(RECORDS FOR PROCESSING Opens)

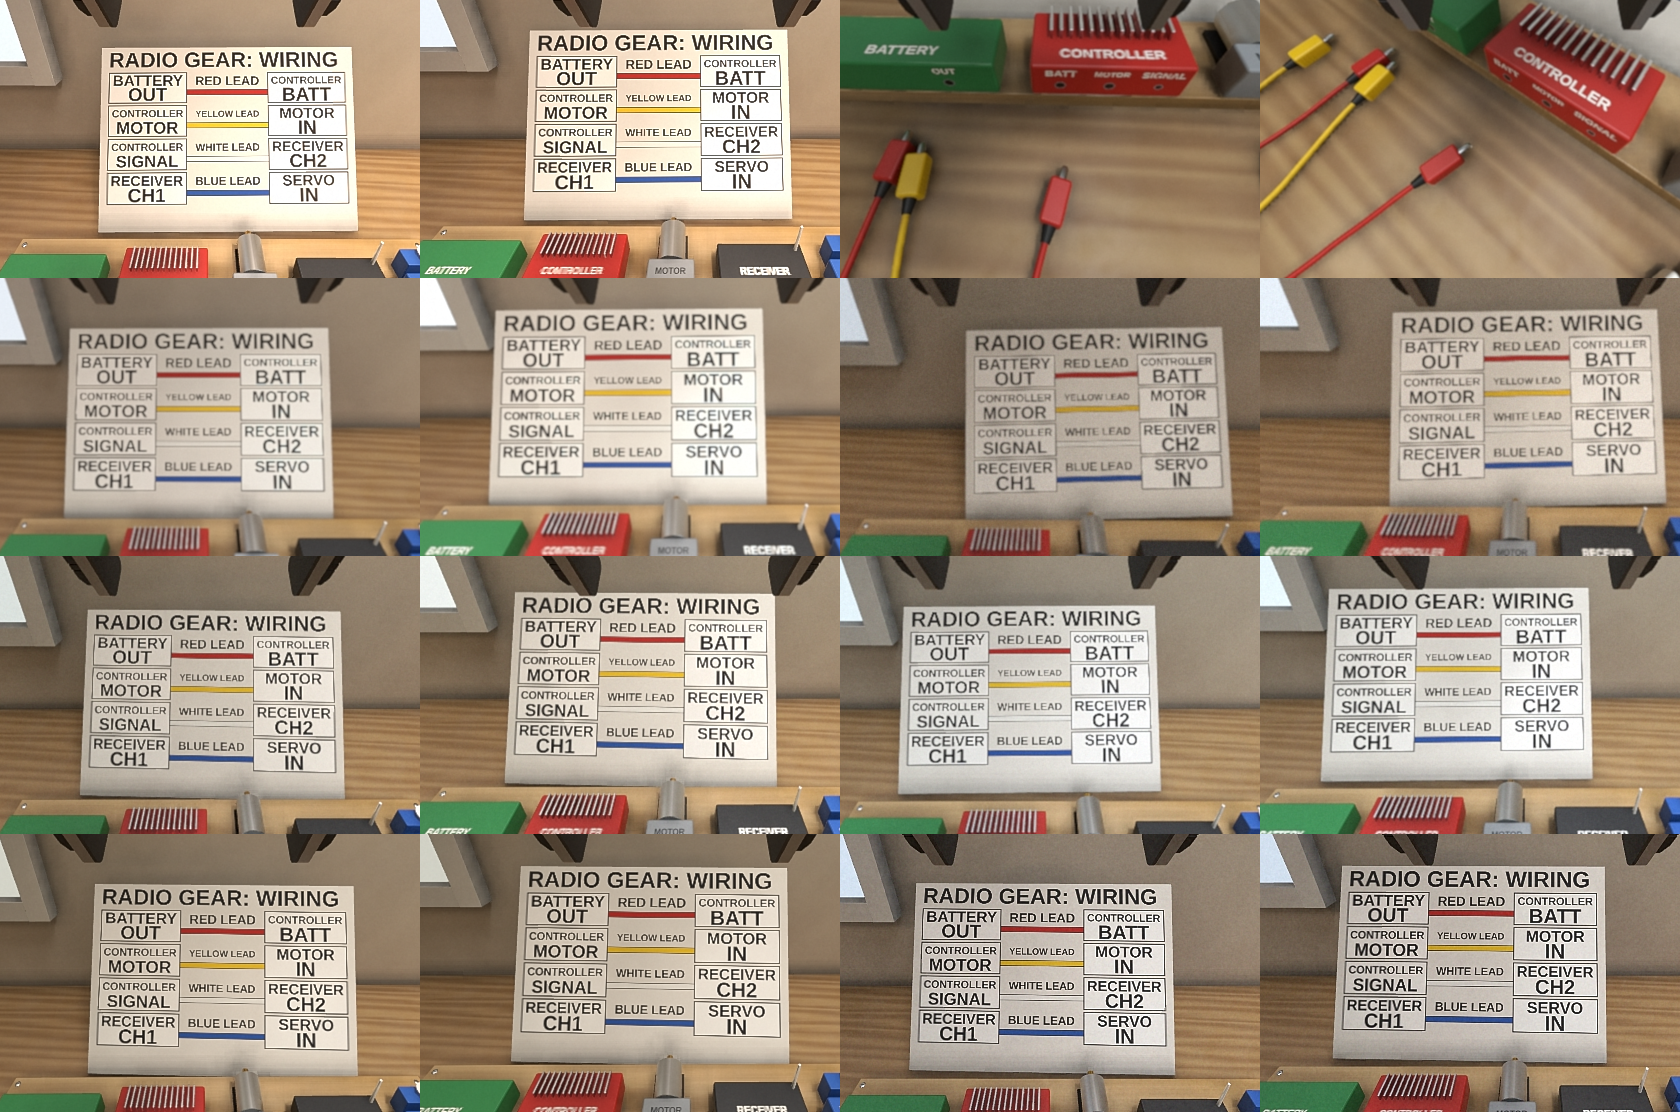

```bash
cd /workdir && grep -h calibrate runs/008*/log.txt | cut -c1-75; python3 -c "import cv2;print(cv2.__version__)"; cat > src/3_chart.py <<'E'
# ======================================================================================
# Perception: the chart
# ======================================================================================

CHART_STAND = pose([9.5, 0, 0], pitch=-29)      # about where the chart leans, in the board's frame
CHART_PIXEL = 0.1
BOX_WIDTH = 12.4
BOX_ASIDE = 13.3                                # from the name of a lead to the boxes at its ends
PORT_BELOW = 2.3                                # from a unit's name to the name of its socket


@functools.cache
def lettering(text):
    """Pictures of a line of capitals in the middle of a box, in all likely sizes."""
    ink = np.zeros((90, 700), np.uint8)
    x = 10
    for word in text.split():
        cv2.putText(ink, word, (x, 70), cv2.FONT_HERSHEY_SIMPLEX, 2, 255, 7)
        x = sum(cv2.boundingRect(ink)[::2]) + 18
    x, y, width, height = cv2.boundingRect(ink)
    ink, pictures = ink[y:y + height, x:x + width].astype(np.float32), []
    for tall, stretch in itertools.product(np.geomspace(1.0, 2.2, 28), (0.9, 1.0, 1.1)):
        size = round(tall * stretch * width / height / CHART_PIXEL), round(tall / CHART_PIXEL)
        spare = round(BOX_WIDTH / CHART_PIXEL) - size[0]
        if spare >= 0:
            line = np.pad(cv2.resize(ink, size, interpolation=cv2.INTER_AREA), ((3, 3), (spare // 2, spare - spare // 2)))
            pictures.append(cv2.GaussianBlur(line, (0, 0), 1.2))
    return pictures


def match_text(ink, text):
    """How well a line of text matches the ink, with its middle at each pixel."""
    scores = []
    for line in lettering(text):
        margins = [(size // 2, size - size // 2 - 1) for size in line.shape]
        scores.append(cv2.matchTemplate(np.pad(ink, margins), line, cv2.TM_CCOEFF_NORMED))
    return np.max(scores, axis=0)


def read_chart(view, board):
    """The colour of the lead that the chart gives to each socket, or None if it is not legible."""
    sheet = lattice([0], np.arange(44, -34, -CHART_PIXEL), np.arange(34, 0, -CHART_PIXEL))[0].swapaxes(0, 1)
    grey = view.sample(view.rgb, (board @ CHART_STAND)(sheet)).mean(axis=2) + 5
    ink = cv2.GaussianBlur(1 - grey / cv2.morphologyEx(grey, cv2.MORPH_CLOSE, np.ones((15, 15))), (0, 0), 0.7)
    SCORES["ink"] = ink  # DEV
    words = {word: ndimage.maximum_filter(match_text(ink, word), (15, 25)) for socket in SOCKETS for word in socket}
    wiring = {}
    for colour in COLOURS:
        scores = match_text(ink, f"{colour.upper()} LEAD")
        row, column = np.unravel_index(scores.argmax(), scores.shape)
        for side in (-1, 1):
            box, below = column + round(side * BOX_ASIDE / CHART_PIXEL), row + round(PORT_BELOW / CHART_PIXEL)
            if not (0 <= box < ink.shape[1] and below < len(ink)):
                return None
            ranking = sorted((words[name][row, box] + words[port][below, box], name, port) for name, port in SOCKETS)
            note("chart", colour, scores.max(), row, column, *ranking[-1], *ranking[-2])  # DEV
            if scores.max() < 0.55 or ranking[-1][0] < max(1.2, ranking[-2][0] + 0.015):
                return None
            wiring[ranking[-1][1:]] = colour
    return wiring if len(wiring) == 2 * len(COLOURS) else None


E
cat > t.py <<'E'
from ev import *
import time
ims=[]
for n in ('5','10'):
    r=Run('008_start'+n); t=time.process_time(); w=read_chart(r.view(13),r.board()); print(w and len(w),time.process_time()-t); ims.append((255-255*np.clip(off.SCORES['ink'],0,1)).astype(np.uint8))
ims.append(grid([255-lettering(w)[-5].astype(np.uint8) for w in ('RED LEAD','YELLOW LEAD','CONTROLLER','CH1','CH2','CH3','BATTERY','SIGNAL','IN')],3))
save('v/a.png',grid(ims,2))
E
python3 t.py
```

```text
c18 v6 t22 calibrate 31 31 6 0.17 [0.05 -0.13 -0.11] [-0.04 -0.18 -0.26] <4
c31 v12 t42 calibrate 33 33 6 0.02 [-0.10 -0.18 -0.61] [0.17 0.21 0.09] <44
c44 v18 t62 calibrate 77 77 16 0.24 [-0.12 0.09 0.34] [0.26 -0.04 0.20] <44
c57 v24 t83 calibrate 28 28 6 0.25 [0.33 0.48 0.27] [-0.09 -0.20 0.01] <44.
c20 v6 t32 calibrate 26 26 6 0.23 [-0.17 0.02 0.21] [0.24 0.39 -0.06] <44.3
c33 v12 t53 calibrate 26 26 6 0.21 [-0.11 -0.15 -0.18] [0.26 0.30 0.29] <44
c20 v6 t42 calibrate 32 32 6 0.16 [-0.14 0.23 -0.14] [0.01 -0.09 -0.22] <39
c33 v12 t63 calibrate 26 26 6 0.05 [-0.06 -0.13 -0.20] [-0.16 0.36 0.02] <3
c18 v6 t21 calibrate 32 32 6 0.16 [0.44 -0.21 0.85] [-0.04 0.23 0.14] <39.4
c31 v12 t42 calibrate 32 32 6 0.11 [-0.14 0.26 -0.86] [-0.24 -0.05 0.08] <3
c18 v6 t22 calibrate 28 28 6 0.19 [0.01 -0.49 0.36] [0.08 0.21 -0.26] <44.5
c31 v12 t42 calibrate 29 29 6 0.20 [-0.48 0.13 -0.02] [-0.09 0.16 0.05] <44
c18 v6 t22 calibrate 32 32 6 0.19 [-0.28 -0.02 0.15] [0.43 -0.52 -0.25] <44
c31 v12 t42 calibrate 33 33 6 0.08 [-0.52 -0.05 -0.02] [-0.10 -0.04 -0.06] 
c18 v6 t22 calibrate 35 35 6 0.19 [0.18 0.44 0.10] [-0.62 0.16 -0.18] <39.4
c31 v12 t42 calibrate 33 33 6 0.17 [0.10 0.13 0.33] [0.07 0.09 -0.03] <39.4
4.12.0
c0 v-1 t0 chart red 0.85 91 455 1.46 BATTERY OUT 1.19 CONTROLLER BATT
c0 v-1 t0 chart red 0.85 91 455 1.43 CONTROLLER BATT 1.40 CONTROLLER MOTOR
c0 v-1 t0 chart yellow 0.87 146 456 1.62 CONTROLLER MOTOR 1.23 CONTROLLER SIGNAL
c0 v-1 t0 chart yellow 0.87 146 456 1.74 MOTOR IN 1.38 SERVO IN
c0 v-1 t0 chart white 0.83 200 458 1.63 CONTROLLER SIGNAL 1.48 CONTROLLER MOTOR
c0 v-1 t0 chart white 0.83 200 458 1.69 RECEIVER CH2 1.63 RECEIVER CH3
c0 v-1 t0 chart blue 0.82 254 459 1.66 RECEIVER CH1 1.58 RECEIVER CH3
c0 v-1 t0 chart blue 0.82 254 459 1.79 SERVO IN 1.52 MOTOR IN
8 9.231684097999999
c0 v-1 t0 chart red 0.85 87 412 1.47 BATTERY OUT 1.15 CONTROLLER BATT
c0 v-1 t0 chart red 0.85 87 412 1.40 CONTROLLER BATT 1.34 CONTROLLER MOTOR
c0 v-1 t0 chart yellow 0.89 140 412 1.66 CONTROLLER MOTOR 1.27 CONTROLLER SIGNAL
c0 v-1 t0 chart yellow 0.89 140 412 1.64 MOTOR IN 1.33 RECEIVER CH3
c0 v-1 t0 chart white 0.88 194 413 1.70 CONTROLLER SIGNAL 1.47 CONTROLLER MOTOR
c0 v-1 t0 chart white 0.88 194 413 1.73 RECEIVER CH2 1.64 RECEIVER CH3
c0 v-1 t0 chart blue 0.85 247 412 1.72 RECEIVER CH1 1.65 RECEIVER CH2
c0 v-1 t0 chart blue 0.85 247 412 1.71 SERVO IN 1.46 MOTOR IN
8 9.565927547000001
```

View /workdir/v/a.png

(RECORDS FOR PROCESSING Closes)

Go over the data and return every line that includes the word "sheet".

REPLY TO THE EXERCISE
    sheet = lattice([0], np.arange(44, -34, -CHART_PIXEL), np.arange(34, 0, -CHART_PIXEL))[0].swapaxes(0, 1)
    grey = view.sample(view.rgb, (board @ CHART_STAND)(sheet)).mean(axis=2) + 5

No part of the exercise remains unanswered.